La moto permet également aux hommes de se distinguer des femmes et d’affirmer une certaine forme de virilité. Théoriquement accessible aux femmes, la moto est, en fait, quasi-réservée aux hommes, à l’exception des passagères, et des compagnes de motards. On ne croise pas souvent des motardes avec un passager à l’arrière ! Des femmes qui arrivent tout à la fois à poser les pieds par terre, à manœuvrer la moto sans le moteur, qui ne craignent ni de se salir, ni de se décoiffer, ni de s’abîmer lors d’une chute, vous en connaissez beaucoup ? Vous l’épouseriez ? Une femme motarde s’expose à devenir trop « masculine » pour plaire aux hommes. Les motards masculins en revanche, pour la plupart célibataires, peuvent escompter gagner en virilité sur leur moto, et cela est susceptible d’impressionner les femmes, qui peuvent imaginer des épaules carrées sous les blousons de cuir.

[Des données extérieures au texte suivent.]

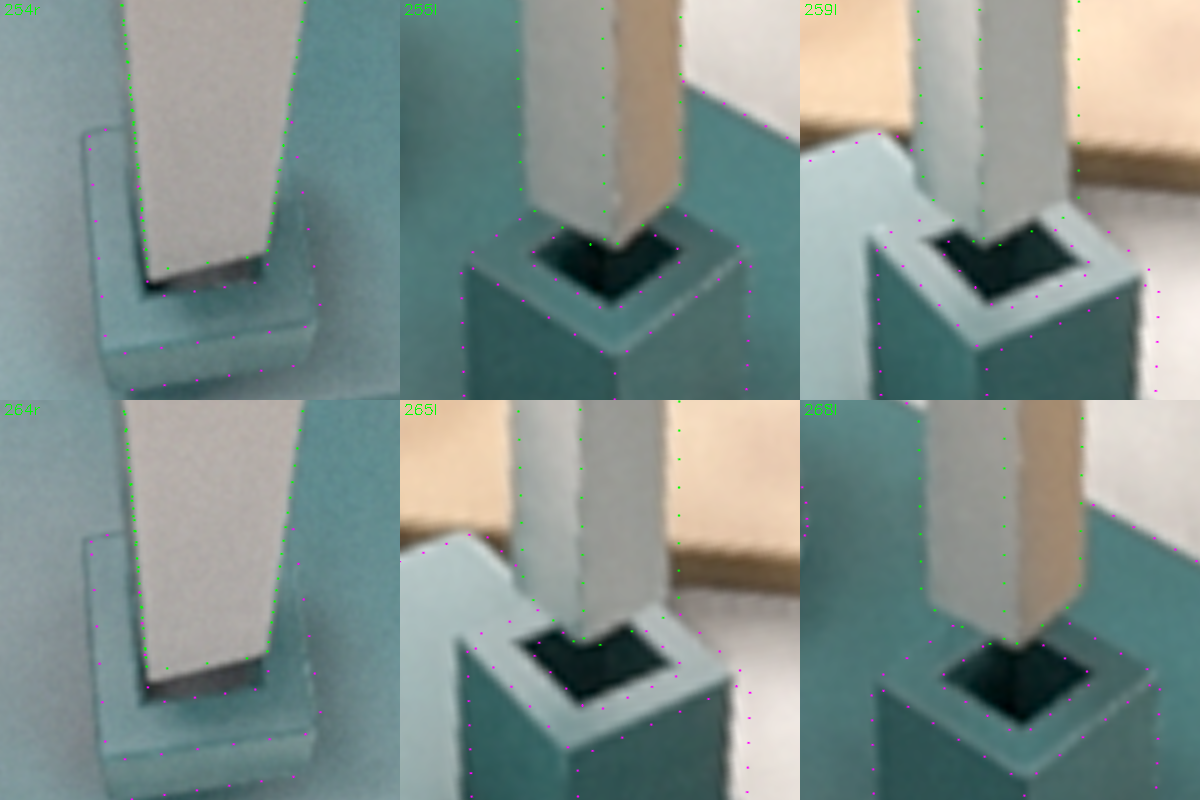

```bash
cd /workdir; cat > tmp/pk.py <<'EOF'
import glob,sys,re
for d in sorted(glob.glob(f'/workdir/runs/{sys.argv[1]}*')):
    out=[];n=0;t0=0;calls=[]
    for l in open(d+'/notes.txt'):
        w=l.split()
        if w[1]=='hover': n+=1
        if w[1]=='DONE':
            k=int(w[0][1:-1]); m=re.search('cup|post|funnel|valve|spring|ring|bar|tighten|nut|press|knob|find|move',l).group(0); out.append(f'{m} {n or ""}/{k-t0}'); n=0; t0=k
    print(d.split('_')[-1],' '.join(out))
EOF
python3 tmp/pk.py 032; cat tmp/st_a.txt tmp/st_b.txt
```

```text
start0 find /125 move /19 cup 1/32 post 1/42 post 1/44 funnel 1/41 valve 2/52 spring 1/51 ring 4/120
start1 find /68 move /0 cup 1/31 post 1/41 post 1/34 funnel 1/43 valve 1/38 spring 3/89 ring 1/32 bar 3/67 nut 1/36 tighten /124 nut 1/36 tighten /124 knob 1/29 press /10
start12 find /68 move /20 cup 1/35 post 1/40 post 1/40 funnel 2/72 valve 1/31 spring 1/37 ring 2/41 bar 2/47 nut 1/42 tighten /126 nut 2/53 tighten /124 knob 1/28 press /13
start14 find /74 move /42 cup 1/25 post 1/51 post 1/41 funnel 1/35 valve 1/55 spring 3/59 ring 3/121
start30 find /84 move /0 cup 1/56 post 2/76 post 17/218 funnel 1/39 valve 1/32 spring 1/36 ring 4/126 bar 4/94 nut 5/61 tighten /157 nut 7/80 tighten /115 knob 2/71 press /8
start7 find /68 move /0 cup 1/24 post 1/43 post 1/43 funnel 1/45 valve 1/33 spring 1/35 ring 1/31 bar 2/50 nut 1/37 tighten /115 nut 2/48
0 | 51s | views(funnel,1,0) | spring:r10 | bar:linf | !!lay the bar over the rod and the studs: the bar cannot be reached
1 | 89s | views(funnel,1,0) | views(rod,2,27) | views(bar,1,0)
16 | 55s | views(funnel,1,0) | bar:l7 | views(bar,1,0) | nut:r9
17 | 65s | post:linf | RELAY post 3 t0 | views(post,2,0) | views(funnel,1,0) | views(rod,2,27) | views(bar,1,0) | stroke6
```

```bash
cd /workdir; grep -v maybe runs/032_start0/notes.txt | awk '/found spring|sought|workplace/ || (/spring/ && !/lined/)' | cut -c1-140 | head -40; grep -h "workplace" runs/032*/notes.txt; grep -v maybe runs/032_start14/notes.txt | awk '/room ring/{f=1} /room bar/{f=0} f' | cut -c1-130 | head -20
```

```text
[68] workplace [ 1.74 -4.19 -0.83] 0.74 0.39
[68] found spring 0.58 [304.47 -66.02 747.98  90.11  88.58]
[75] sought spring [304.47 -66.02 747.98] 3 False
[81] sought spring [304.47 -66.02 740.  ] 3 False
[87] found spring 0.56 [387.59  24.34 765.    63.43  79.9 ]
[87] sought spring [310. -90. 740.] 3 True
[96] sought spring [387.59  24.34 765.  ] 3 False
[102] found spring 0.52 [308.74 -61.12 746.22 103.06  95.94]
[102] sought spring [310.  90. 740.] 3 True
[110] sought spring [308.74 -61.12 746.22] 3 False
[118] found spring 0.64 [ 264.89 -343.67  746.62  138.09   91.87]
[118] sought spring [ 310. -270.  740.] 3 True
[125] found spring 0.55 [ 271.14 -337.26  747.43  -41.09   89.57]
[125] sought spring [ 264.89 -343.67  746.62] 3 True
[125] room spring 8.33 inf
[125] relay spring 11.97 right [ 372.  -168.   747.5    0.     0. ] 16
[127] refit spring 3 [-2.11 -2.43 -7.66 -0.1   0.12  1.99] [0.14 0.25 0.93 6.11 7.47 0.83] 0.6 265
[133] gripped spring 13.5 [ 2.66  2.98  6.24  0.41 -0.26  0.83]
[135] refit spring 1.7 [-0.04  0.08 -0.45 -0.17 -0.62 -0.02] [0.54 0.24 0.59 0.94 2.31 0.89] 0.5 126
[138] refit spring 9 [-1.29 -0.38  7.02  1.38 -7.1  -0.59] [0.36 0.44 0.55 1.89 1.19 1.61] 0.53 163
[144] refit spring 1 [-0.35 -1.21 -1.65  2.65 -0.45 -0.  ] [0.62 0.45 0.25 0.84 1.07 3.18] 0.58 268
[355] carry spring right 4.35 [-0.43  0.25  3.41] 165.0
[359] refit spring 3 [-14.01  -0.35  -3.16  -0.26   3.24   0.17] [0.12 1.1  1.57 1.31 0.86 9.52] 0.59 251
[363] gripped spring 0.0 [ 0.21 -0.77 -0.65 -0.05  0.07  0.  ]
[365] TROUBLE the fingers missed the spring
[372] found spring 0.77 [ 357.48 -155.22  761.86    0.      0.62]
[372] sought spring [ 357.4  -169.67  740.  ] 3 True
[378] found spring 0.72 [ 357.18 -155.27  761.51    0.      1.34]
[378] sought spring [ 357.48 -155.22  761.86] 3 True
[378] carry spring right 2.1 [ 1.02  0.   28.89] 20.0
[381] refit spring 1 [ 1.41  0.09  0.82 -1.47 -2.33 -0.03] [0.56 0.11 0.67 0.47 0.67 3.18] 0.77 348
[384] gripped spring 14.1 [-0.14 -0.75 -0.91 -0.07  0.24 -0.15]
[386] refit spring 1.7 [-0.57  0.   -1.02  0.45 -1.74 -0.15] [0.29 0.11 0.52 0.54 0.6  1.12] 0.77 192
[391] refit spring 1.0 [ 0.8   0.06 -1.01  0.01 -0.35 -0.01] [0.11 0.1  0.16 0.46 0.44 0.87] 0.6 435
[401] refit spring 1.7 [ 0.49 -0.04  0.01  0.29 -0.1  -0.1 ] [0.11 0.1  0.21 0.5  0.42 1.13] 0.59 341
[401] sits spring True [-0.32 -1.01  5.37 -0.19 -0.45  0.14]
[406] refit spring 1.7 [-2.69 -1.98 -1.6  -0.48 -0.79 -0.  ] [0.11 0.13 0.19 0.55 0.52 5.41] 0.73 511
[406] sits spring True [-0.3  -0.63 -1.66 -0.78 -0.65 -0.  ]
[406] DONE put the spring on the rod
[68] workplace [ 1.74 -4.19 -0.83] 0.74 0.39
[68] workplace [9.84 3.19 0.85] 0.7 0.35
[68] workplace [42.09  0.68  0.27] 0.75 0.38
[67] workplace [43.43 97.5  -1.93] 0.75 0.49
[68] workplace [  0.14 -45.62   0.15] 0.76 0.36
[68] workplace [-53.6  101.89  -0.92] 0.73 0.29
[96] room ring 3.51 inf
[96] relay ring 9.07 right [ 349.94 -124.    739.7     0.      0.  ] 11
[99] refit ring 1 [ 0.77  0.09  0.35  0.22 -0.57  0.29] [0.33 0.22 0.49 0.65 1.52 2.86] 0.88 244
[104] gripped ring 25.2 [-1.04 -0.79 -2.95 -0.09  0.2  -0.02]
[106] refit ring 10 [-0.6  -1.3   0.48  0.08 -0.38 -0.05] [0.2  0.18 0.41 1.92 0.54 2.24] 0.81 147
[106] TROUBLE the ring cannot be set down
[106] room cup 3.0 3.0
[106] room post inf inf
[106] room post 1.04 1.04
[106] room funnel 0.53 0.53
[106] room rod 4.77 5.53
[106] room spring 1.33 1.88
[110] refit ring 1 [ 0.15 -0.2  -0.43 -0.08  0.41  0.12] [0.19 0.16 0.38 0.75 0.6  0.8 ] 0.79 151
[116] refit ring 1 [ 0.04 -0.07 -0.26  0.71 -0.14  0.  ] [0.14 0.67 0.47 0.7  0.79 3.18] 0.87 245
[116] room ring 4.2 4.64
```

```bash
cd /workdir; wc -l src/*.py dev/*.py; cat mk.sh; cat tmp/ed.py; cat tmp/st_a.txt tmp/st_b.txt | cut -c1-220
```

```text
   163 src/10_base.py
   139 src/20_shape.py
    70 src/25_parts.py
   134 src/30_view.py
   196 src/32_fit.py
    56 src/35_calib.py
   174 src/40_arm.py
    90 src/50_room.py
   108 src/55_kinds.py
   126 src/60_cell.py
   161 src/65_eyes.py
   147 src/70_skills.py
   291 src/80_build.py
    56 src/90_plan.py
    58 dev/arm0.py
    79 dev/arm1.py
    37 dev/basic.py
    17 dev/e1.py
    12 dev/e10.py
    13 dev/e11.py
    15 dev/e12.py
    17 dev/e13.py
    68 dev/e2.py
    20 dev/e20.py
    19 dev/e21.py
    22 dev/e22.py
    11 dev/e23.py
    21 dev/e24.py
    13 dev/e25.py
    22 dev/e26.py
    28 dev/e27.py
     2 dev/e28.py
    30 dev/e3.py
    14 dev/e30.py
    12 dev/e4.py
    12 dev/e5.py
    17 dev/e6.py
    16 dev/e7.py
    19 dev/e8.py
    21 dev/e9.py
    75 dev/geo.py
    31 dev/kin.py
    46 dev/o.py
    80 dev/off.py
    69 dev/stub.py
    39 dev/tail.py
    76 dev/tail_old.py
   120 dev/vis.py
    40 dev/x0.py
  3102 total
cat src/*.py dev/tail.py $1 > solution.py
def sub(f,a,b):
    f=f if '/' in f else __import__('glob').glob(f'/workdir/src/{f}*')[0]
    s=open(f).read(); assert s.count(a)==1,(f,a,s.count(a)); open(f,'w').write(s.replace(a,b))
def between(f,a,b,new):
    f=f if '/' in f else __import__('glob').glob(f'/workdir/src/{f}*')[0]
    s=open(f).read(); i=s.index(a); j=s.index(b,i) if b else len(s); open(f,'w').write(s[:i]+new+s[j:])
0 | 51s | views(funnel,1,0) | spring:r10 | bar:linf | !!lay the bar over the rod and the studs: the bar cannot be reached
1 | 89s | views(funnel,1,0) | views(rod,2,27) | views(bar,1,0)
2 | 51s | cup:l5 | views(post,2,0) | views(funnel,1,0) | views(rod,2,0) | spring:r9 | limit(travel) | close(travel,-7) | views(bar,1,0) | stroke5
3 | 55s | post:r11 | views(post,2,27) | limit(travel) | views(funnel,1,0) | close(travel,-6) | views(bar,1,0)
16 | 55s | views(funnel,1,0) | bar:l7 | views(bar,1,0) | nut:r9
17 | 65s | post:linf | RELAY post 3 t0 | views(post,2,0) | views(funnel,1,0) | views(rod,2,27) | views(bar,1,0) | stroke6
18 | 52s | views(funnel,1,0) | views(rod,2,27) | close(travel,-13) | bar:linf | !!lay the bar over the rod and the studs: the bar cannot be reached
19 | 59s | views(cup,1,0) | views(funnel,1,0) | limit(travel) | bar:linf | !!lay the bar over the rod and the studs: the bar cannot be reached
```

L’esprit de compétition, par ailleurs, est une composante essentielle de la psychologie du motard. La plupart d’entre eux, si on leur offrait la possibilité de pratiquer gratuitement la compétition, se laisserait tenter. Cet esprit déborde largement le cadre des circuits. Les bourres, les figures, toutes les prises de risque spectaculaires que l’on effectue devant les autres sont autant de manifestations de cet esprit qui anime motards et moteurs, et qui constitue une des valeurs premières du milieu. Grâce à cet esprit de compétition, de dépassement de soi et des autres, il y a toujours des enjeux, des défis, et un sens du jeu qui est là pour renforcer l’entente et la solidarité au sein des motards. La compétition permet de vivre des échanges humains particulièrement intenses. Toutefois, les motards sont également poussés par la quête du prestige, qui les entraîne à vouloir attirer l’estime et l’envie de leurs semblables grâce à la consommation de motos chères et prisées. Les machines sportives, dont le potentiel de performances est très rarement exploité, sont pourtant largement demandées. Il s’agit donc aussi, pour le motard, de « prouver sa valeur » au travers de la valeur de sa moto.

Autour de la moto, la fraternité va de soi. Nombreux sont les clubs, ou plus simplement les bandes, qui cultivent ce sens de l’amitié. La moto a le pouvoir de rassembler ses adeptes, de faire partager spontanément les joies et les peines, de susciter des rencontres. « Là, avec les motards, je peux me confier, mes idées et mes soucis. Ailleurs je n’ai pas droit à la parole : mon patron m’engueule, et mes parents rigolent ou me donnent tort… » Le sentiment d’appartenir à une communauté est entretenu par le rituel du salut motard, signe de tête, appel de phare, V de la victoire...

Les motards sont les derniers inconnus qui se saluent. Cette solidarité exceptionnelle vient notamment du fait que les motards savent tous plus ou moins qu’ils encourent des risques plus grands que la majorité des usagers de la route. Rapporté aux kilomètres parcourus, le risque d’être tué à moto est 11 fois supérieur à celui de la voiture. Pour ce qui concerne uniquement les conducteurs de sportives, le risque est encore 2,6 fois plus grand, soit un risque relatif de 28,6. Ces chiffres permettent de comprendre que la moto est vraiment une pratique à part, où le rapport au risque, à la mort, est essentiel. En cela, elle est en décalage complet avec les tendances actuelles des politiques publiques : le volontarisme bêlant du moins de violence, moins de tabac, moins d'alcool, moins de vitesse... Tout est fait, notamment par l’Etat, pour vous empêcher de mourir, comme s’il était interdit de mourir et surtout de mettre sa vie en jeu... Il faut se demander si toujours plus de sécurité ne rime pas avec toujours moins de liberté, et dans ce débat, les motards peuvent apporter leur grain de sel à condition d’une prise de conscience de leur force subversive. Les discours de prévention se disqualifient souvent eux-mêmes, trop éloignés de la signification des comportements qu’ils prétendent combattre. Le fait d’être prêt à mettre sa vie en jeu donne un pouvoir, une intensité rare à l’existence. Dans le cas du motard, il y a une sombre beauté dans ce risque assumé. C’est ce qui fait de lui un être fascinant.